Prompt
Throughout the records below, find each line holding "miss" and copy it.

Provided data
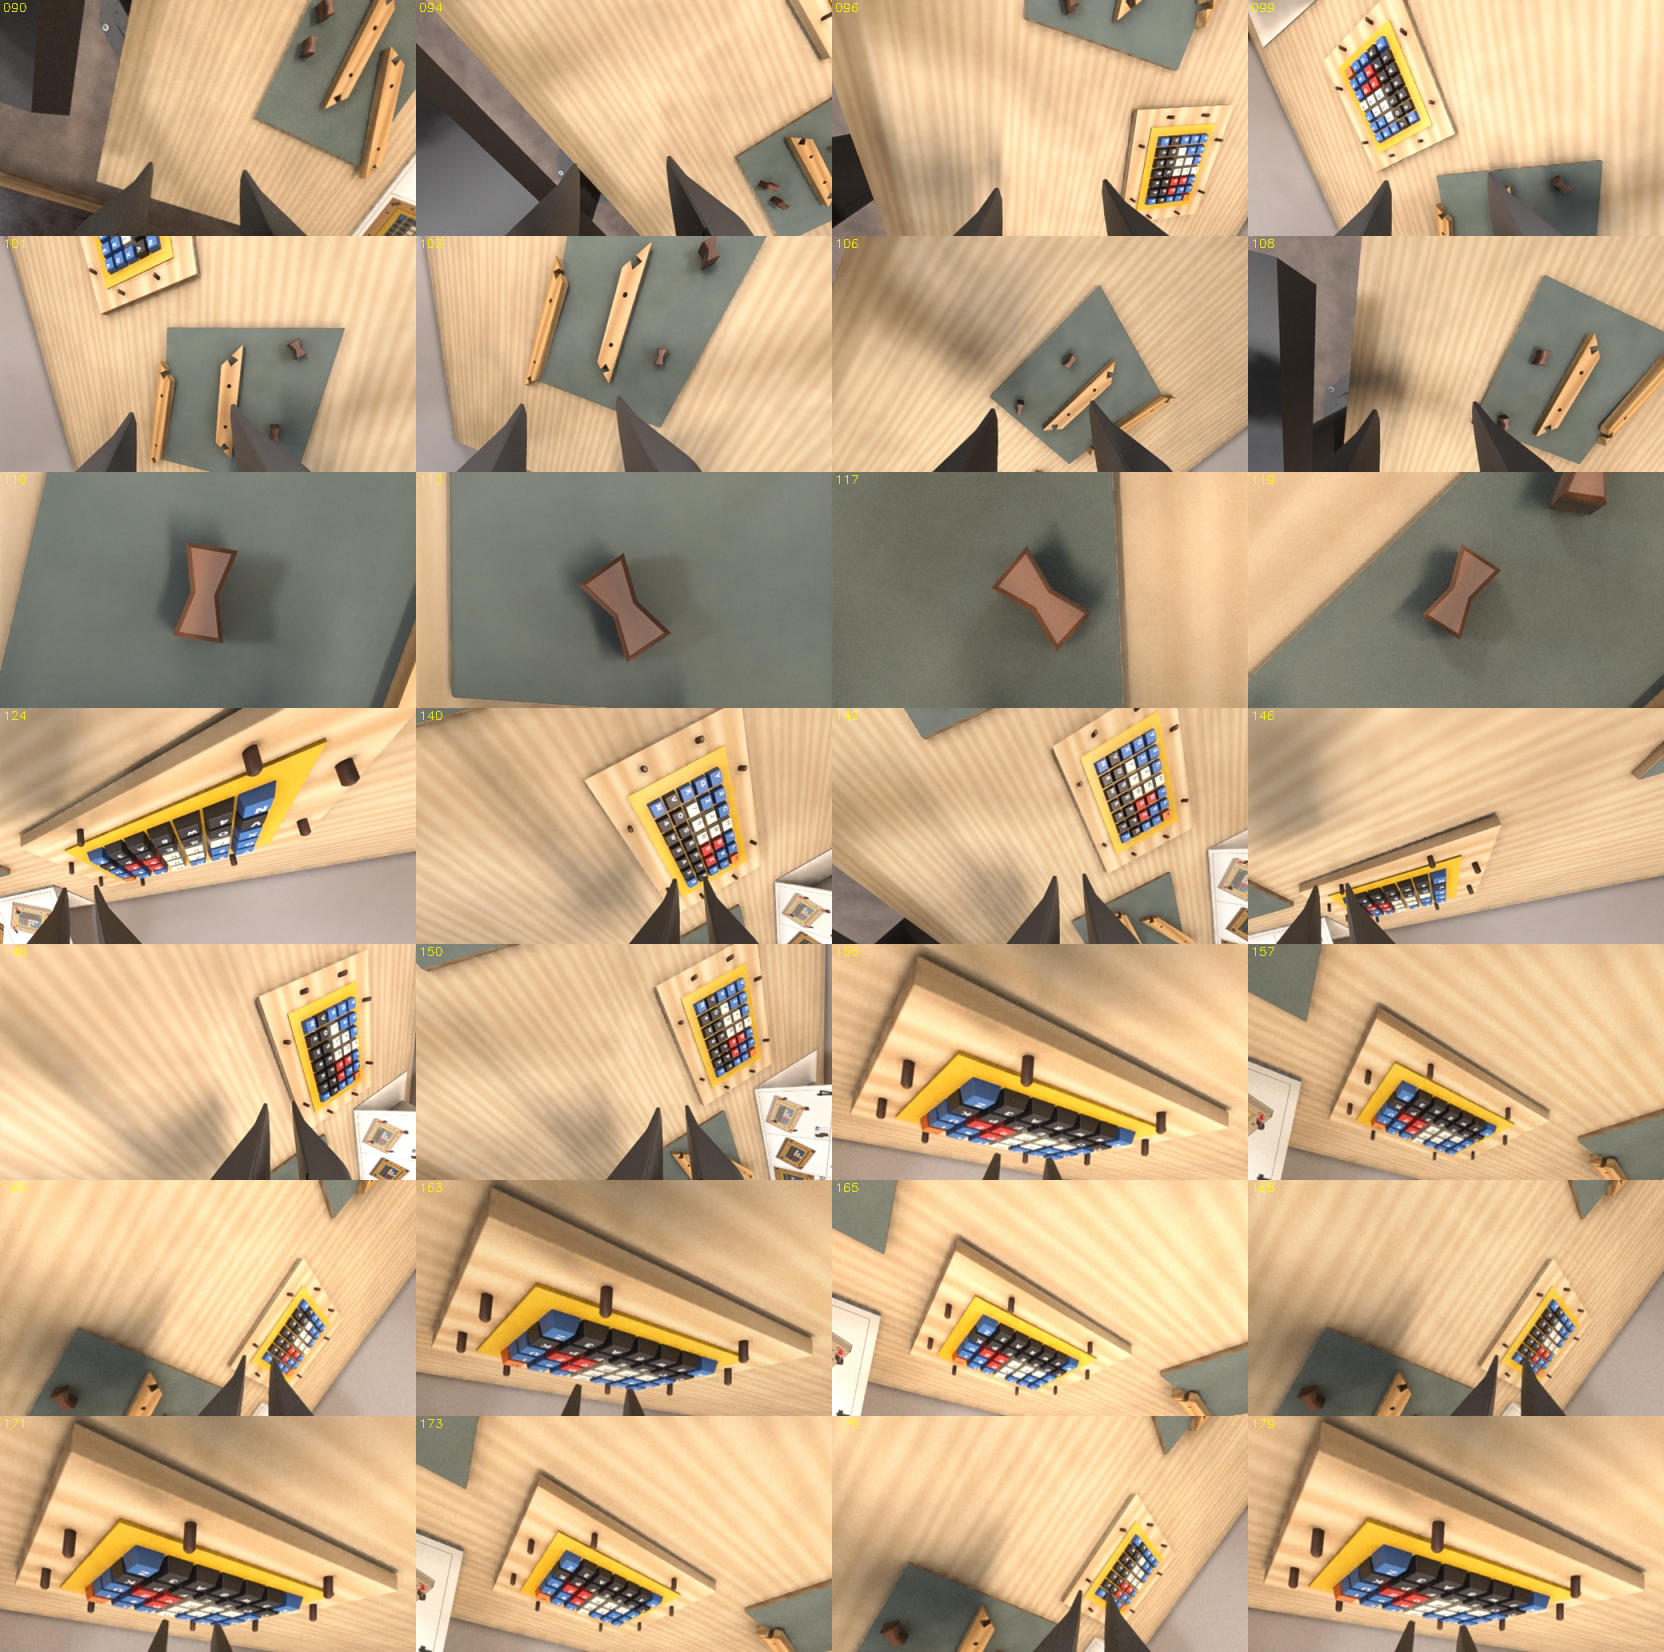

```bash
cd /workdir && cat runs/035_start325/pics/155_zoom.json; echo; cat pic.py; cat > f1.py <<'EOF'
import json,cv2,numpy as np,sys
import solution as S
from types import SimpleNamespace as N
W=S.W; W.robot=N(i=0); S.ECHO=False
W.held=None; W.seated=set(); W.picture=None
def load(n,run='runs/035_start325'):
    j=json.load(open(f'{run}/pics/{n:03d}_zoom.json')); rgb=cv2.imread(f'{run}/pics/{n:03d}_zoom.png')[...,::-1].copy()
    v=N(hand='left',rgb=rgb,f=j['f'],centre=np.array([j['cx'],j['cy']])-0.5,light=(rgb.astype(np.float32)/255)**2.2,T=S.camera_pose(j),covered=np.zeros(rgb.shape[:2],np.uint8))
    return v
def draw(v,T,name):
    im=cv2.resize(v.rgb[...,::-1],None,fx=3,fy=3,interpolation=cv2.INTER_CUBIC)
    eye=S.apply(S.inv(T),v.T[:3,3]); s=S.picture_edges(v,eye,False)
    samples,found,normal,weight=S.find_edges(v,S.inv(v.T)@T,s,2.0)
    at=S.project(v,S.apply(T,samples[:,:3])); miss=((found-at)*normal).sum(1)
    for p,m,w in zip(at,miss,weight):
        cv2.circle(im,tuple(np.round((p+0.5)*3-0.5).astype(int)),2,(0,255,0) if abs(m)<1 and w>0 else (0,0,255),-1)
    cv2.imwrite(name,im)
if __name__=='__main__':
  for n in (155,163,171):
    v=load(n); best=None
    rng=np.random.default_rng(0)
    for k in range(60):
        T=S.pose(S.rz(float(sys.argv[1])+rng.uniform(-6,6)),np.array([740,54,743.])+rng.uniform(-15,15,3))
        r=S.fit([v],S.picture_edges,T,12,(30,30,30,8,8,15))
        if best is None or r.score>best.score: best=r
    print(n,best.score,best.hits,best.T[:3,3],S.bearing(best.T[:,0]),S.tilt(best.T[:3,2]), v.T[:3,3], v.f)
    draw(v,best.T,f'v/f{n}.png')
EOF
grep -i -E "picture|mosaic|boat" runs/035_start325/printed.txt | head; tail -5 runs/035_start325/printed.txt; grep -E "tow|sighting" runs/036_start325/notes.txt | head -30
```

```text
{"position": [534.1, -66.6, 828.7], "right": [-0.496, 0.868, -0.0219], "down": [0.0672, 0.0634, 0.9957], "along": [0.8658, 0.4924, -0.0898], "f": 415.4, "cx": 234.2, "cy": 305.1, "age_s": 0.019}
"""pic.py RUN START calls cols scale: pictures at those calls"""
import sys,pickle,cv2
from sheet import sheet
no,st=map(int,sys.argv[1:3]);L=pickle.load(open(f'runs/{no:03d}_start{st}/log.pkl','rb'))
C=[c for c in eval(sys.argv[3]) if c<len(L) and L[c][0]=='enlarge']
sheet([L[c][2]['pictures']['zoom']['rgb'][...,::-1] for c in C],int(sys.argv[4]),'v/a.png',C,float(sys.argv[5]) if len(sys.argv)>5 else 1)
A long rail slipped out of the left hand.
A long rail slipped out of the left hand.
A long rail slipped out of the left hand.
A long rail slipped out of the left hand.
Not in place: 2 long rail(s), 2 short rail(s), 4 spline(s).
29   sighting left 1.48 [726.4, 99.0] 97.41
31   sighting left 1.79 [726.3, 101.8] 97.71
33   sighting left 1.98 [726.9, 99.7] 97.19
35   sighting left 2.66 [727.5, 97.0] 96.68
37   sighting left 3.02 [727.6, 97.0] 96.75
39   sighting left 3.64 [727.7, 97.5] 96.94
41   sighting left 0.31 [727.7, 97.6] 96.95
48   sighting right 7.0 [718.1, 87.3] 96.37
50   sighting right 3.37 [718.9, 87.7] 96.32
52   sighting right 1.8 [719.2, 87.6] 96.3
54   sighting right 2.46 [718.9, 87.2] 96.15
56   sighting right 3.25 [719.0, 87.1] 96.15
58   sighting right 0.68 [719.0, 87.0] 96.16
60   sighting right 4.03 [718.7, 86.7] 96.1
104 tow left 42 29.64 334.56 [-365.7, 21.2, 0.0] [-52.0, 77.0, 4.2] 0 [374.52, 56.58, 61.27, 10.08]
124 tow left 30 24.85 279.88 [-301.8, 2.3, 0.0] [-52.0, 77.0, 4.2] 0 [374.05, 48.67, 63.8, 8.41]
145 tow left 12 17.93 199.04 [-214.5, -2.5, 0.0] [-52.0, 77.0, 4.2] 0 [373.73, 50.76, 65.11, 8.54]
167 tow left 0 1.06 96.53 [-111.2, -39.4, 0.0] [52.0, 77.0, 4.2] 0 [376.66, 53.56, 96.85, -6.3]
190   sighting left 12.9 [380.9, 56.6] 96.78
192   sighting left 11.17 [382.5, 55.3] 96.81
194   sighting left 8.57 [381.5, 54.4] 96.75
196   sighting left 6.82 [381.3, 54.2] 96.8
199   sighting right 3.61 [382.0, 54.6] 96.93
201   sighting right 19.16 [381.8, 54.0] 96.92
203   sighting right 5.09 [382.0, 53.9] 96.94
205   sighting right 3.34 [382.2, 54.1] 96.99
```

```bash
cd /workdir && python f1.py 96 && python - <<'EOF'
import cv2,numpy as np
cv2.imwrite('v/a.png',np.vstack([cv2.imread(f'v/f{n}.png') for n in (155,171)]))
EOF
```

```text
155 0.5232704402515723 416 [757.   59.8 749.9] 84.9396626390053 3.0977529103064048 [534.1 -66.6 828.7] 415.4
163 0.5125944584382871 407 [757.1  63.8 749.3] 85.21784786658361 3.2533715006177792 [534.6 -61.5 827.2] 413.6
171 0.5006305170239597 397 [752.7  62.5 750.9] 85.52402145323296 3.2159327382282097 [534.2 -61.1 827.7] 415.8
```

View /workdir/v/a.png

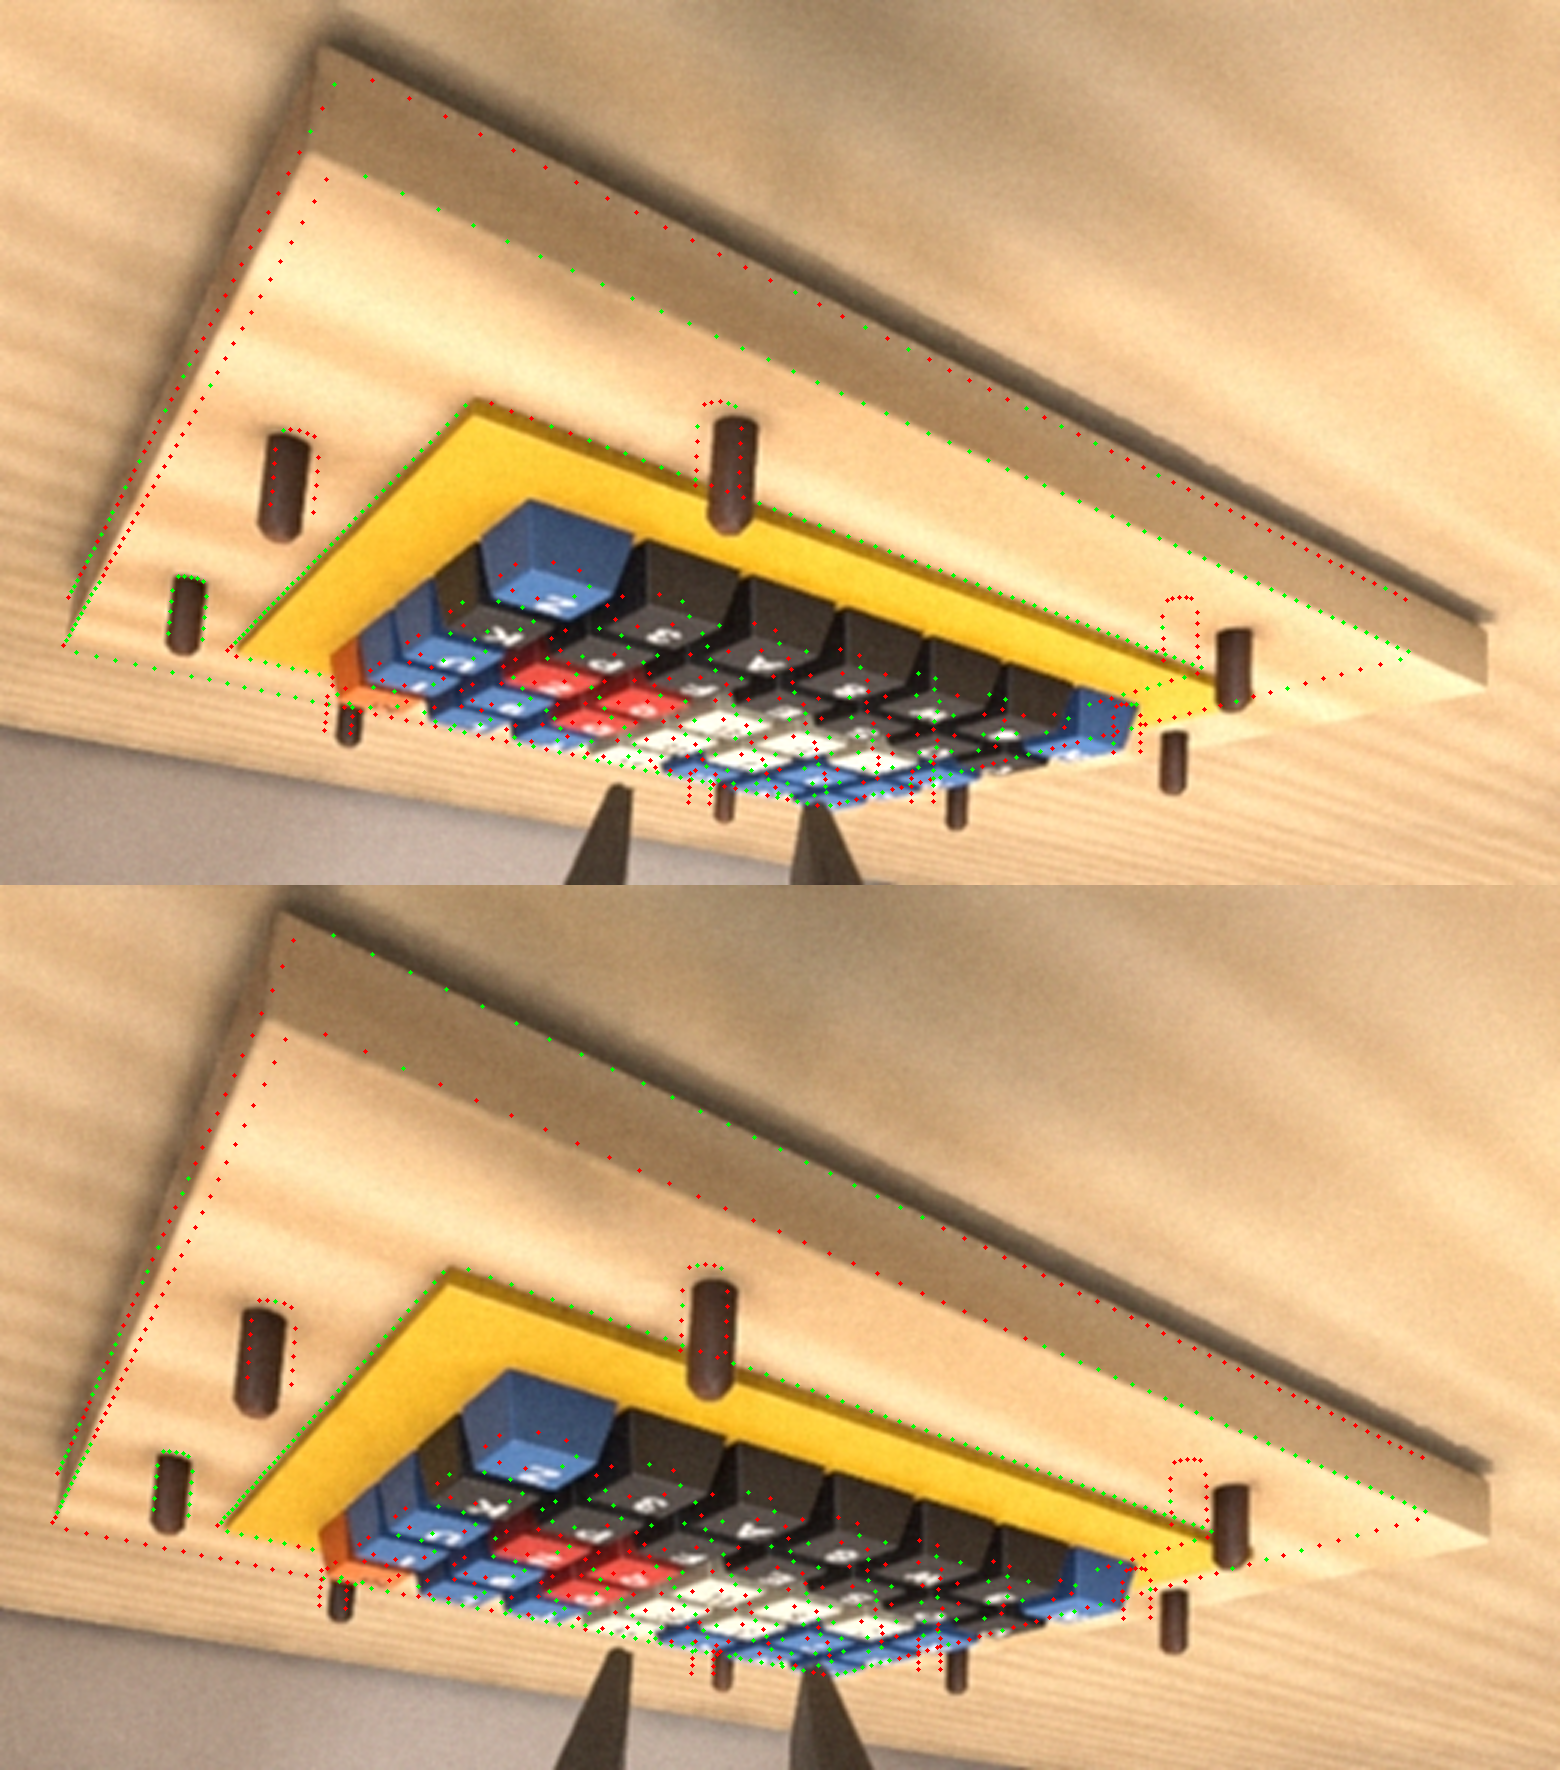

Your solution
    at=S.project(v,S.apply(T,samples[:,:3])); miss=((found-at)*normal).sum(1)
    for p,m,w in zip(at,miss,weight):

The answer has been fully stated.